Adams had both hands over her face, the rifle lay on the table and Schneider, coughing and choking, hands and arms outstretched like a man playing blind man’s buff, was heading to the door of the kitchen.
Hanlon leaned across the table and grabbed the rifle by the tip of its barrel and pulled it towards her, but now her own eyes were streaming uncontrollably. Still, she had the gun now. Triumph and relief flooded her.
Then she thought, Huss?
57
Bent over, coughing and wheezing, barely able to see, Schneider ran into the hall and kept going.
Still in the kitchen, Hanlon was not in much better shape than the three others. She couldn’t believe how much the stuff hurt. She had the rifle, she felt along it until she located the safety and checked it was off. The gun felt heavy and reassuring, but she doubted she could hit anything except a wall. Her eyes were on fire. Coughing and crying, bent double, tears streaming from her eyes, she staggered into the hall after Schneider.
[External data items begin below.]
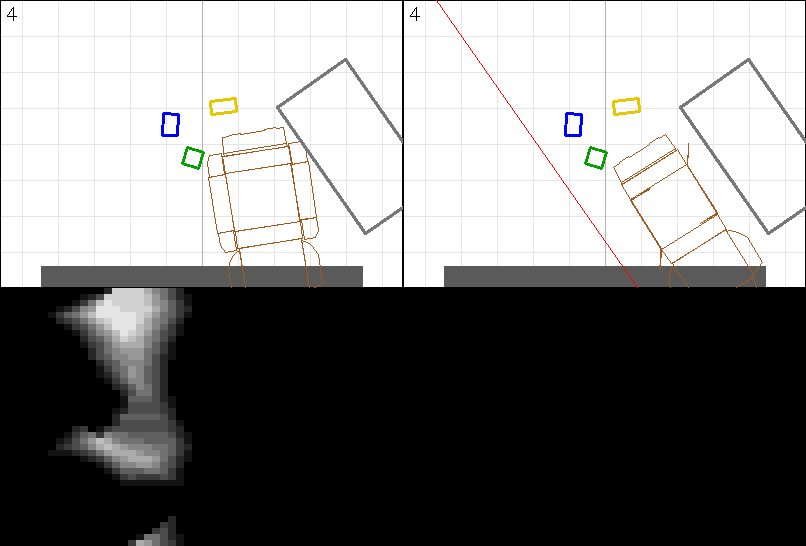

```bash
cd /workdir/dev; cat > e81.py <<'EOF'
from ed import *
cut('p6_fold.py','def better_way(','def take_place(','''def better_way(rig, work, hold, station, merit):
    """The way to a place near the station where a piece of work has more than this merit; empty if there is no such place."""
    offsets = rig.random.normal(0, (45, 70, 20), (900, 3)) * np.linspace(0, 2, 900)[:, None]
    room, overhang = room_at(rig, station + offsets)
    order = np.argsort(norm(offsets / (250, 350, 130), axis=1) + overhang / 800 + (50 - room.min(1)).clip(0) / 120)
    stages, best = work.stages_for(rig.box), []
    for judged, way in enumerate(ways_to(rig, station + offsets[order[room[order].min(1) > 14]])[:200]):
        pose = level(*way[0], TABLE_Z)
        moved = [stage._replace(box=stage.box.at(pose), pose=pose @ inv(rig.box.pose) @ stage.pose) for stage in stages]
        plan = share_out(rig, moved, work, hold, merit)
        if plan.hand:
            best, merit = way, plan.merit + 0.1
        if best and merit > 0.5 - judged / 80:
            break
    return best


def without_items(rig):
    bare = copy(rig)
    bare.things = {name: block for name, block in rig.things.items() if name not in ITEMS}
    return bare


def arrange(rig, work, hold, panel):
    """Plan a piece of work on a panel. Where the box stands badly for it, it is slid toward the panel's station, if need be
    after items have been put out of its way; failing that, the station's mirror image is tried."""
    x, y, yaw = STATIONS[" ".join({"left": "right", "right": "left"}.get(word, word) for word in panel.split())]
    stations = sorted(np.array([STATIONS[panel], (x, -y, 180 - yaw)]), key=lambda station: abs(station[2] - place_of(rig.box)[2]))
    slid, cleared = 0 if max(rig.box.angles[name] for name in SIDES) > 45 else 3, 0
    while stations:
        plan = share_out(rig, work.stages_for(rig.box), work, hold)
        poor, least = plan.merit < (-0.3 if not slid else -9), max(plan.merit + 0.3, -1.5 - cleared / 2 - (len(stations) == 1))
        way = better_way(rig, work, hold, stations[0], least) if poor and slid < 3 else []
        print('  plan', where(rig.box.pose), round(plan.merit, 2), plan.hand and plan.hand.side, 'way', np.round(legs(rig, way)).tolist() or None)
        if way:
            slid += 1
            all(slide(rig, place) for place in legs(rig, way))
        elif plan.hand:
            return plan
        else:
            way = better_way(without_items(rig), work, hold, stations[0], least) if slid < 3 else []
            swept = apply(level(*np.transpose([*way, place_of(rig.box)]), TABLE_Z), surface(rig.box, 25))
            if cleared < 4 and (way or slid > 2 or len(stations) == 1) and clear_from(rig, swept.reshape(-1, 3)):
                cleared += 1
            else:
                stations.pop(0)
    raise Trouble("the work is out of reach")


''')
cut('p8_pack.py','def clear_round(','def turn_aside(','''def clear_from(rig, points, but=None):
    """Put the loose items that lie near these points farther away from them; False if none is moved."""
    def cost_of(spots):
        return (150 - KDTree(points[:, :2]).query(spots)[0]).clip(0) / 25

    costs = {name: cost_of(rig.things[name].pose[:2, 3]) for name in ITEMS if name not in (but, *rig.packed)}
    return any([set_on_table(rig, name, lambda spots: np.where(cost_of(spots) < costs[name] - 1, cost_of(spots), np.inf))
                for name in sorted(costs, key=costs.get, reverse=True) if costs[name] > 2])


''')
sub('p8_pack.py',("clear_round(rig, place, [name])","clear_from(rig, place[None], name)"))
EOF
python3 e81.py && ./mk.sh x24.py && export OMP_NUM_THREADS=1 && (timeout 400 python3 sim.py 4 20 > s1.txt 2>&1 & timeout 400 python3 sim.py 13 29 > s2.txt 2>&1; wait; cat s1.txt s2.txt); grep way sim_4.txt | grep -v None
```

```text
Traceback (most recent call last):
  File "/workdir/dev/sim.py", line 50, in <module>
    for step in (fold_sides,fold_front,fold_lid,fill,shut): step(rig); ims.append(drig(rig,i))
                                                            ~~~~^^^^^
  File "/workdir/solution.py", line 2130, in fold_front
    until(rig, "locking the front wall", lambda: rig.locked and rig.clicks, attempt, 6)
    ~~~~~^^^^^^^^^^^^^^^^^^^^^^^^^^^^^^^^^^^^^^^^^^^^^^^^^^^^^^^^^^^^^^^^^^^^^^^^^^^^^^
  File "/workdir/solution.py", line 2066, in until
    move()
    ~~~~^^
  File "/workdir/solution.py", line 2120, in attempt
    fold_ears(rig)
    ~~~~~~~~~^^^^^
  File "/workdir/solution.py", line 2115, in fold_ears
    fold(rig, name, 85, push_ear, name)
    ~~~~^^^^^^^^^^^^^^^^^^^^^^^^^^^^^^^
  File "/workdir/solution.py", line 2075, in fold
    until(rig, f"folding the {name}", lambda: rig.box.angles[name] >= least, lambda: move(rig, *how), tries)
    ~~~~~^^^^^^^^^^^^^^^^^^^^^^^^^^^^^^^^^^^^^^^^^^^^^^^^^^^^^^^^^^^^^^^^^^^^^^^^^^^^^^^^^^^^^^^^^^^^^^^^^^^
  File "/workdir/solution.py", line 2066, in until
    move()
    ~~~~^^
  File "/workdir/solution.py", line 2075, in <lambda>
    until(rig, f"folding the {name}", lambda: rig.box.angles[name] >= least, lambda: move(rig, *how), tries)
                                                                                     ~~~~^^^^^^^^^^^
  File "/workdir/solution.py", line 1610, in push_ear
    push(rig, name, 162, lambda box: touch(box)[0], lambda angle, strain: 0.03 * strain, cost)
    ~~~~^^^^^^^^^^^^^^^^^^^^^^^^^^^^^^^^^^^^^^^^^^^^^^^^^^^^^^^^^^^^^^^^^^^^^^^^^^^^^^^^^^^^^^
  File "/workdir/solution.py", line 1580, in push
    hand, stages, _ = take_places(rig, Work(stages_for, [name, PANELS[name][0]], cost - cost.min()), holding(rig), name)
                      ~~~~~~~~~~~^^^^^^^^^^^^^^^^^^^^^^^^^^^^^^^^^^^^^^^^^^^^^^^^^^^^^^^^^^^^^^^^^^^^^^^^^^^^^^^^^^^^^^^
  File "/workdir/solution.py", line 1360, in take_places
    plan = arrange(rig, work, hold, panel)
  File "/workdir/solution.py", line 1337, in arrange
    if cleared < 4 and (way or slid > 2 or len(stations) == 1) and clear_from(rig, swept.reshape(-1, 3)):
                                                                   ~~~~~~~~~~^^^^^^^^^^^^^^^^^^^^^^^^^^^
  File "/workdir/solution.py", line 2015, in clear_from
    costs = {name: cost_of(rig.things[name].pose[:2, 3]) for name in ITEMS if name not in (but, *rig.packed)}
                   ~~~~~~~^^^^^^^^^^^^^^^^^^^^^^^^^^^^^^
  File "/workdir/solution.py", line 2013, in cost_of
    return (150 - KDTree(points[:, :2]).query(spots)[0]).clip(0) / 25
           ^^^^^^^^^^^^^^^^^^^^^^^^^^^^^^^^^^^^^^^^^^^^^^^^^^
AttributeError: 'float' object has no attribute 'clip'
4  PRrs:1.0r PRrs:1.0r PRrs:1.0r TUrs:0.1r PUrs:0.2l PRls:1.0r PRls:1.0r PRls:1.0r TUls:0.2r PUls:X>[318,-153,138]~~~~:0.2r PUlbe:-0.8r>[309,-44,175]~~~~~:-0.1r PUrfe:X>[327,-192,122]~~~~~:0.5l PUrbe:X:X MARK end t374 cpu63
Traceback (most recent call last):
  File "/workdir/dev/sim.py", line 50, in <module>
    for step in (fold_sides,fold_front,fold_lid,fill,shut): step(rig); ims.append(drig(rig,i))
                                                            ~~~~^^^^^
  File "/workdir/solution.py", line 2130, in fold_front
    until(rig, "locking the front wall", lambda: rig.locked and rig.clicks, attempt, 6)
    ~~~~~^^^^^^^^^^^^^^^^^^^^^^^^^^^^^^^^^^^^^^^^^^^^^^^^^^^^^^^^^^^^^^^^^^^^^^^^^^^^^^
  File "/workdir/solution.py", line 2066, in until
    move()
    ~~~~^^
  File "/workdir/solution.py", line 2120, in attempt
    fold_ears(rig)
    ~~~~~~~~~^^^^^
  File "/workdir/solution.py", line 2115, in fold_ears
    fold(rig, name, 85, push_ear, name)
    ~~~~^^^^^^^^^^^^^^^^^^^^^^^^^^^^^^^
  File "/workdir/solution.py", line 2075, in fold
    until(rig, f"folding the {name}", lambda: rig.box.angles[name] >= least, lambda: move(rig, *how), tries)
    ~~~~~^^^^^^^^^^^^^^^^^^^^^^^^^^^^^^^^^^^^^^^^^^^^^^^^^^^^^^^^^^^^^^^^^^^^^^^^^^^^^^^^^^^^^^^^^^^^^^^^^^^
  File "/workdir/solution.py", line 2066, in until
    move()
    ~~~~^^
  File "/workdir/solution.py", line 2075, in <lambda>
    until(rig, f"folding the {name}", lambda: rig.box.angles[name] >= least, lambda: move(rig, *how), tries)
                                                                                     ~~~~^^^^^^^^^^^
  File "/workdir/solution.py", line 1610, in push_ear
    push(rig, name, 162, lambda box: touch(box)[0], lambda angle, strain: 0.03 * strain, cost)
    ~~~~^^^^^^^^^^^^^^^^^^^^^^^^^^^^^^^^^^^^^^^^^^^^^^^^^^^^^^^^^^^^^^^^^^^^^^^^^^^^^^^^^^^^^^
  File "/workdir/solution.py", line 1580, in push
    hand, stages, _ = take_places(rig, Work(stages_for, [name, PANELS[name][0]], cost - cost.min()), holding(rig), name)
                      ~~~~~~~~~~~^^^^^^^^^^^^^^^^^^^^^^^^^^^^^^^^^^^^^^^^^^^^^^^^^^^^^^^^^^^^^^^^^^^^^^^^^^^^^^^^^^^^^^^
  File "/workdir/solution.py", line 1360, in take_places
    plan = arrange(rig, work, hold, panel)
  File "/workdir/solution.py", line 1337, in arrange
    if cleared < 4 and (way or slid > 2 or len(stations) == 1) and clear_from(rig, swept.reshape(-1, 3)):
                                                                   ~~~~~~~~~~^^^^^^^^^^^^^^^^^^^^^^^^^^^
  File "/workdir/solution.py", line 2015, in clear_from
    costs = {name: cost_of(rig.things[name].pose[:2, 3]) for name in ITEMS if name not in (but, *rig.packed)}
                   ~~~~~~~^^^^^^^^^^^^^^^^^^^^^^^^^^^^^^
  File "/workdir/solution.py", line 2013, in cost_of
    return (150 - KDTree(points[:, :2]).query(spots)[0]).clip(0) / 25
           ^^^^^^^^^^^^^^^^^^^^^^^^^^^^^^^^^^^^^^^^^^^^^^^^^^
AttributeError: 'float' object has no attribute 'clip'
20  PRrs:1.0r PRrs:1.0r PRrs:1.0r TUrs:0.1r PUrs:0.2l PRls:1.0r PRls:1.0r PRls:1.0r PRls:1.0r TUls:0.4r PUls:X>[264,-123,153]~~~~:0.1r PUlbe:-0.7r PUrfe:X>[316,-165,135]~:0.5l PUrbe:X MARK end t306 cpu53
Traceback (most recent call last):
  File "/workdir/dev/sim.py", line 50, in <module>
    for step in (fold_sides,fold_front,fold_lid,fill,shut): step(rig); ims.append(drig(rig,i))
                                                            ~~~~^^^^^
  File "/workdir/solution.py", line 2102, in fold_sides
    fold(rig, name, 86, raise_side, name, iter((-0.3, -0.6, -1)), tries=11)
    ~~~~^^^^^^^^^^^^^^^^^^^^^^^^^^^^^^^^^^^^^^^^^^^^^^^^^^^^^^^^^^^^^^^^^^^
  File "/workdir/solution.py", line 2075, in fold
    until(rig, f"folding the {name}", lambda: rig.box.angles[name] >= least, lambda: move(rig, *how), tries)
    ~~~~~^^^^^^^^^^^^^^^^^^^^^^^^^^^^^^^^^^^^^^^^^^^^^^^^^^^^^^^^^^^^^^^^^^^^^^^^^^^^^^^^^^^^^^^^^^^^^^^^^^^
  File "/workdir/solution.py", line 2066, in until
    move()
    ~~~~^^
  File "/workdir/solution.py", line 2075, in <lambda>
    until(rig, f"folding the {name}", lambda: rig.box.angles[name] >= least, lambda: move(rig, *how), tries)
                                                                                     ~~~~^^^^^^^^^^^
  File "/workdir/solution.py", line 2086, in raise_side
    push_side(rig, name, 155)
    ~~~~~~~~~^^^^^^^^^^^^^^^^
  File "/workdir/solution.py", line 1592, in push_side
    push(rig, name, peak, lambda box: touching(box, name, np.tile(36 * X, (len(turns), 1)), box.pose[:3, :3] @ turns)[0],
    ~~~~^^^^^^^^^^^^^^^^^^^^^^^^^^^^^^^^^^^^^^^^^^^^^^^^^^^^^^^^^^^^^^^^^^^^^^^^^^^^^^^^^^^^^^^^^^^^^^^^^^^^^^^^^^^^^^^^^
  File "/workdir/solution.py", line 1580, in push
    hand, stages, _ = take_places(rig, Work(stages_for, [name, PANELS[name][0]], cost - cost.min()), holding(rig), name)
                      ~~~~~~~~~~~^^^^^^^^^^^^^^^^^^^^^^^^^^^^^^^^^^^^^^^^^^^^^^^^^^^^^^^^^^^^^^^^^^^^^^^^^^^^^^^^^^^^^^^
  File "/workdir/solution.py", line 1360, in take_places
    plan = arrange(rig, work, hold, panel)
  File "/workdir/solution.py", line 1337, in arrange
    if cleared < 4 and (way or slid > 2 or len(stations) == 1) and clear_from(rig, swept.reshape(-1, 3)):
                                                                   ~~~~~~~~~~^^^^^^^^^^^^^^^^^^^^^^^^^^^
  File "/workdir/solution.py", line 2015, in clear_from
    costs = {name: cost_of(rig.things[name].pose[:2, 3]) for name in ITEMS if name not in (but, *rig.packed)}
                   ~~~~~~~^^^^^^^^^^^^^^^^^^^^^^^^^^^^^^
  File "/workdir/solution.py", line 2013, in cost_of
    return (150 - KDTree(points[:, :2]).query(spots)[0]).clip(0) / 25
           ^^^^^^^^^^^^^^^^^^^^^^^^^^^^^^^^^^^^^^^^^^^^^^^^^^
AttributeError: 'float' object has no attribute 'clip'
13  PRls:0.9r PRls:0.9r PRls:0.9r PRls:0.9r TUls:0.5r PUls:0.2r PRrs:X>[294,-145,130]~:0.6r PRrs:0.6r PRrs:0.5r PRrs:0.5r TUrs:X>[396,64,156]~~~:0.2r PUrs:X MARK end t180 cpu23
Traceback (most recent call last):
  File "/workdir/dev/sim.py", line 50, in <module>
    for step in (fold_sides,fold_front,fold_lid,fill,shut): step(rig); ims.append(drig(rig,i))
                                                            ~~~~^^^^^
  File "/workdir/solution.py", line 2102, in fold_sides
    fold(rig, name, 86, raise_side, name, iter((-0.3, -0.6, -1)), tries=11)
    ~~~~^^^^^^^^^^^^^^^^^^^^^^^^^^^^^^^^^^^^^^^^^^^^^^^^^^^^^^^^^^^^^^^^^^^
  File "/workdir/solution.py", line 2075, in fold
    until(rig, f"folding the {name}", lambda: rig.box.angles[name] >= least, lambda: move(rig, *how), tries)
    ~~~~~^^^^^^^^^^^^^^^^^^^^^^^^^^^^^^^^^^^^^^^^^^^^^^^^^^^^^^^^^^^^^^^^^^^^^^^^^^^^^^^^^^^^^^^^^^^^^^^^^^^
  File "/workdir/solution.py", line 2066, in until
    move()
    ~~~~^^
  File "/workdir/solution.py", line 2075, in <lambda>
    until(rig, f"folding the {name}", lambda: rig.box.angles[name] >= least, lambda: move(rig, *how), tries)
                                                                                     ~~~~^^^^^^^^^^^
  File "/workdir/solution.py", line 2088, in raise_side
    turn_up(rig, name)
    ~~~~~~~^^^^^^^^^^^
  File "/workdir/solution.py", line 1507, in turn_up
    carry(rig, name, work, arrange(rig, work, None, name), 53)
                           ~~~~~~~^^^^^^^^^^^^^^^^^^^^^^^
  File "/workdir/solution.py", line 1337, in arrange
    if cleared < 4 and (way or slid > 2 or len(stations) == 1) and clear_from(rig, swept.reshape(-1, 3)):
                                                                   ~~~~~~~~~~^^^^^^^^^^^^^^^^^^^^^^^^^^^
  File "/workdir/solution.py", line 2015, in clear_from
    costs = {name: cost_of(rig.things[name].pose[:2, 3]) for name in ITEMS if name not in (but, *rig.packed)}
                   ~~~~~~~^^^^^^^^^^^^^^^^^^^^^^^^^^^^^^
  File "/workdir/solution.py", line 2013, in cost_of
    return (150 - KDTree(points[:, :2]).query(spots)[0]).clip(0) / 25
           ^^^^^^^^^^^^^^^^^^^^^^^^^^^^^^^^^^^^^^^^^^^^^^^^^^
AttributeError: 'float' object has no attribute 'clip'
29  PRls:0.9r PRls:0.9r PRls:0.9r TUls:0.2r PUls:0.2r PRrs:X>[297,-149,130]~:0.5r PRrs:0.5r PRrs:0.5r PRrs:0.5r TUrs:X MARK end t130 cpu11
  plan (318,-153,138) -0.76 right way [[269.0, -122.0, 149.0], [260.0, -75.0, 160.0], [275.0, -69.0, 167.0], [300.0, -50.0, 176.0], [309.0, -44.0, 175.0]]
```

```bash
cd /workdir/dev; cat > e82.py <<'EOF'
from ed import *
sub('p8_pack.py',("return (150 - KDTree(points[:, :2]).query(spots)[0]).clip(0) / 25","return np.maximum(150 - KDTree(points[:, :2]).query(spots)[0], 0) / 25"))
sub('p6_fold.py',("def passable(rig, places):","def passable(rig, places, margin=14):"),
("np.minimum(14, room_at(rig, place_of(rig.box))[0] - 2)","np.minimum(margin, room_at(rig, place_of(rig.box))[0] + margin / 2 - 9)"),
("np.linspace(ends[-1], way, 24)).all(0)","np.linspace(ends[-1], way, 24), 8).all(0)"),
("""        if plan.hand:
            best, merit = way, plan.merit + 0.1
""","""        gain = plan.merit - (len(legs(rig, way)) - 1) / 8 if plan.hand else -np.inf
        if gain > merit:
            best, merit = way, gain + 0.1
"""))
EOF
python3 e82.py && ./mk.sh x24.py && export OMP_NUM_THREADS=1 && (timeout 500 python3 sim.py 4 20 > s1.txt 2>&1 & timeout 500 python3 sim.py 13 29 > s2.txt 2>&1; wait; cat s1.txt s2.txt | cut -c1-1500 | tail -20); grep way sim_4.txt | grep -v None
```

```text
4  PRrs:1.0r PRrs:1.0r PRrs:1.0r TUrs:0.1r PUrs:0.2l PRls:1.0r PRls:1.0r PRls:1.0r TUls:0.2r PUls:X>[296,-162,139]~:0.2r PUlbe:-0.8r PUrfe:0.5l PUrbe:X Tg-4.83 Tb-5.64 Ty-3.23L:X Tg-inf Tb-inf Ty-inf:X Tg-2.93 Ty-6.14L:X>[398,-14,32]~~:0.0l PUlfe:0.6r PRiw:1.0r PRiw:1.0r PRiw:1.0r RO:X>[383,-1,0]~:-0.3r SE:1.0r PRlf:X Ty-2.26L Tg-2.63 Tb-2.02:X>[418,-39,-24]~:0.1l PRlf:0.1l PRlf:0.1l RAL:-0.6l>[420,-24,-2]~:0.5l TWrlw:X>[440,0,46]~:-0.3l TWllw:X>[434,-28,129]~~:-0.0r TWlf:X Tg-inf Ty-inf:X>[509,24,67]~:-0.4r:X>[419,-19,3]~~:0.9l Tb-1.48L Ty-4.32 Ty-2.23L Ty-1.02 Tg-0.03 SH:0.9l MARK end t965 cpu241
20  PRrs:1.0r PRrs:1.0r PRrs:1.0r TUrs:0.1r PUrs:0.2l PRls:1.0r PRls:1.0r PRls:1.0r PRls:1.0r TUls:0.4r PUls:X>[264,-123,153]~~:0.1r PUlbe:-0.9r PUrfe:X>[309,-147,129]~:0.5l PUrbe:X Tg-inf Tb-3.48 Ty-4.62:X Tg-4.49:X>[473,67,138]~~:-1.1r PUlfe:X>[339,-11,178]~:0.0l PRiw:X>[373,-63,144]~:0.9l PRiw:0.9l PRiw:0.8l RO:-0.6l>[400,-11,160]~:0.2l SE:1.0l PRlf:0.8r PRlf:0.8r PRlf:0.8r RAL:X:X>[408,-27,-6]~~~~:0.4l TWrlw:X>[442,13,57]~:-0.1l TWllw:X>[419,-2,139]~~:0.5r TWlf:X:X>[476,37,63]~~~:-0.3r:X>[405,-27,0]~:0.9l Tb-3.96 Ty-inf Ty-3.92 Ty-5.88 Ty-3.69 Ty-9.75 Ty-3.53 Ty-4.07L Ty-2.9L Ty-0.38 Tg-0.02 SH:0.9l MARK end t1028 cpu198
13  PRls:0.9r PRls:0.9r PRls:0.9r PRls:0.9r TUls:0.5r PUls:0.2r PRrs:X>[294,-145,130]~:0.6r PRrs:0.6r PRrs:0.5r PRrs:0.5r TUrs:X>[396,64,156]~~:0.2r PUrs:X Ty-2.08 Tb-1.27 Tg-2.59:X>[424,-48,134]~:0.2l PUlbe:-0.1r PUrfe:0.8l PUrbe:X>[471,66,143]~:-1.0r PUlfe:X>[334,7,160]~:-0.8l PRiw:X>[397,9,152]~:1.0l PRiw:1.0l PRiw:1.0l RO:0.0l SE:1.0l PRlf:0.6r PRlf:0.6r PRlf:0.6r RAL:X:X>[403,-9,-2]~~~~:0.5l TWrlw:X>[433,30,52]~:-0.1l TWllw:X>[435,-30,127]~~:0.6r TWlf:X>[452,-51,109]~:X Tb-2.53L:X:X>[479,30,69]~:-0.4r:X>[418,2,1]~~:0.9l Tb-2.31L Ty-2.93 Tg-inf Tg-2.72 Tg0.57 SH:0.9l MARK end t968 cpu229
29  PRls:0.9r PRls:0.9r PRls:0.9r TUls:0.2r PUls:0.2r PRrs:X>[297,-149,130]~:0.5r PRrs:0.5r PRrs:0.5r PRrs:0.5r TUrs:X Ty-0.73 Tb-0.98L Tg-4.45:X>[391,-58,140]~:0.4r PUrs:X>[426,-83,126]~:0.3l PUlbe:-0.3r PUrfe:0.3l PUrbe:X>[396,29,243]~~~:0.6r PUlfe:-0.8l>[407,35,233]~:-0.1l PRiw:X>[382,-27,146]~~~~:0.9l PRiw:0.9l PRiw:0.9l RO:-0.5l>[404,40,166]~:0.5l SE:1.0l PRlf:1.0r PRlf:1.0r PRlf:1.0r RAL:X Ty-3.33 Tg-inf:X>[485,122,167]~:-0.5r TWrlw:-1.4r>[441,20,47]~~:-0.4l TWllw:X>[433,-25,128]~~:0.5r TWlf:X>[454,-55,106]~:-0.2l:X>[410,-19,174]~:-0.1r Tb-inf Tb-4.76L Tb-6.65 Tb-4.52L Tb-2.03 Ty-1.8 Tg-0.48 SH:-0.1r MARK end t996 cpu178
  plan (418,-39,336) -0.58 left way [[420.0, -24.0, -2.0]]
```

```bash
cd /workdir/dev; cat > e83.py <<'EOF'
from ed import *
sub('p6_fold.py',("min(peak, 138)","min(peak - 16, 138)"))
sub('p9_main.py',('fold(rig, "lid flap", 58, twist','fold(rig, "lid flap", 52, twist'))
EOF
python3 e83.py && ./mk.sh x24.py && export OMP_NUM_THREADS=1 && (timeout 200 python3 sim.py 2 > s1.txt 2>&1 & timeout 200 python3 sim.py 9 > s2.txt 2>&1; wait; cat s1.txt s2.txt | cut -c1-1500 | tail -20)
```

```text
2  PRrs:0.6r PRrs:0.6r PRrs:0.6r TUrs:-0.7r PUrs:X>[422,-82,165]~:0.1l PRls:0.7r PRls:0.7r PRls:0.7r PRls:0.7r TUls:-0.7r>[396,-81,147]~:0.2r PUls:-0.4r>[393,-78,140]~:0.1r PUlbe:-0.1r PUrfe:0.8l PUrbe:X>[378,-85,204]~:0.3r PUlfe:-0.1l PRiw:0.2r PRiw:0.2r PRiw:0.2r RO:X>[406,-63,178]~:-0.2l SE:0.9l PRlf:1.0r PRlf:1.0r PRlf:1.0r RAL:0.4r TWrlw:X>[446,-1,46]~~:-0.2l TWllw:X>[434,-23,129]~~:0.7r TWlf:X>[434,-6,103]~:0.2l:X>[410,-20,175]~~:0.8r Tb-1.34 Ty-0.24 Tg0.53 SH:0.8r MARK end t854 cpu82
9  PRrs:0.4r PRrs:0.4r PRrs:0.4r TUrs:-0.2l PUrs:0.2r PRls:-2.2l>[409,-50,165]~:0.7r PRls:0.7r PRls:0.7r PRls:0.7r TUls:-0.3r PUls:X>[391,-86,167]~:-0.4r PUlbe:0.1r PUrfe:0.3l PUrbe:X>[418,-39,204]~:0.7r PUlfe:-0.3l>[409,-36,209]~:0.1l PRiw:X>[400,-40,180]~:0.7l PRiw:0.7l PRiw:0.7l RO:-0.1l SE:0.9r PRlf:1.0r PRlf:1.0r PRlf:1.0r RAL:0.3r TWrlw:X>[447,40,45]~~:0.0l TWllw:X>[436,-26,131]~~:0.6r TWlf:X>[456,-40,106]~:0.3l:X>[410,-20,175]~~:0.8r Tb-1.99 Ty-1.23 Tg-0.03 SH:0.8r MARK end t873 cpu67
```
Practically blind, Schneider tripped over Kellner’s medical bag that he had left in the hall. As he stood up after his stumble, Hanlon was on him. She dropped the rifle. She wanted him in her hands, she wanted to tear him limb from limb. All rational thought had disappeared in a wave of bloodlust.
She slammed a straight right into his face and as he fell back from the force of the punch, hit him with a flawless left hook. Schneider staggered back in the direction of the steep stairs leading down to the treatment room and Hanlon pushed him hard so he fell backwards step after step after step in a whirl of arms and legs.
Now Hanlon grabbed the .22 and ran down after Schneider. He moved backwards into the treatment room. He cowered away from her as Hanlon stared at Huss, like a body on a morgue table, covered in a blood-sodden sheet, her eyes open.